Fernando turned towards me, as if Chaco hadn’t spoken. We had our cheeks pressed against the worn wood, facing each other. “That sounds like you,” he said. “About control I mean. You like to be in charge, don’t you. I mean like your football team of dangerous characters? And you find it hard to trust other people. But this guy has driven a thousand times through these mountains. I wouldn’t worry about that.”
“You’re right,” I said, hoping to reassure myself.
“I mean, their silence to all those questions was eerie. I felt it too, listening to you and Soto shouting at them. But it doesn’t mean anything. We all think the world is talking about us, that it means something about our personality. It doesn’t mean anything. They just don’t speak Spanish.” Fernando had studied psychiatry. Behind his words I felt the sodden weight of certain clinical terms.
“Yes. My place in the scheme of things isn’t that big. I feel all right now,” I lied.
Chaco climbed over me. The three of them pressed together for warmth.

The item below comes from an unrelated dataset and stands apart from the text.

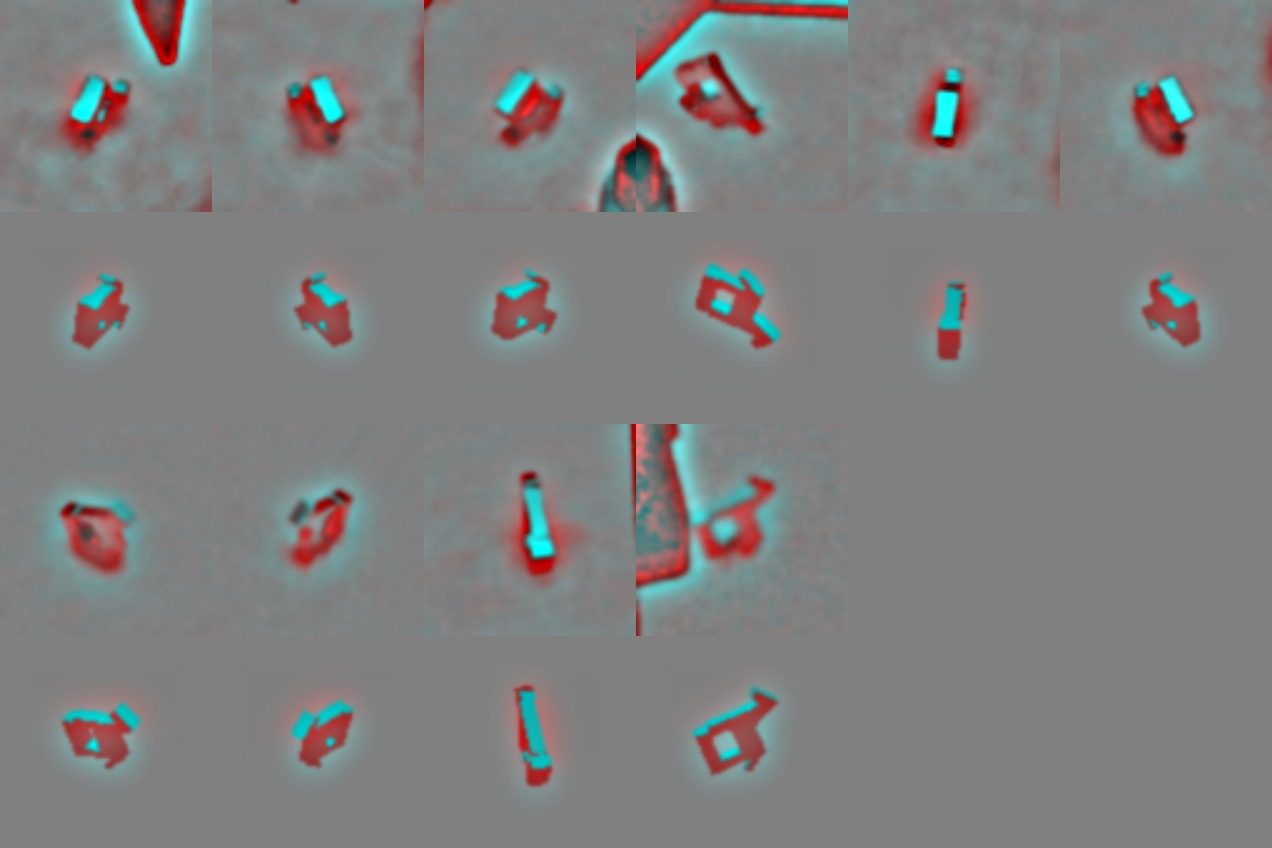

I put my leather jacket over my V-necked gray sweater, the one you and Mother gave me for my birthday, and I put my sports jacket, my largest item, over that. It split the seams. I hugged myself and repeated another verse of Gandhi’s prayer, “I will conquer my fear.” I imagined Gandhi walking towards the ocean. I must conquer my fear. Fear makes us slaves of the imperialists. Overcome your fear of death, and no one could rule you. He walks twelve miles a day, beginning far inland, to announce his teaching. (My heartbeat slowed.) Barefoot, dressed in a loincloth and a prisoner’s small white cap, he has little knobs of knees, knots in a stick, too frail for his business. He will make his body submit to his will. (It calmed me to think his image, walking towards the ocean.) He walks away from the already known, from titles, from political parties, from the lying words of this world. He throws himself upon the Indian masses, and if they do not respond, he will die. The veins in his temples stand out as he waves to the people along the side of the road, fluttering his fingers like Chaplin. Parents come from their huts, sprinkle water on the road, smooth the path with long green branches. Some feel compelled to join him. They want to share in this gay inevitable progress, this defiance. And I, too, am drawn to him, as you are, Father. I feel more courageous in his presence. His figure moving forward delights me: Chaplin prancing down a city street, eluding the police as if by accident.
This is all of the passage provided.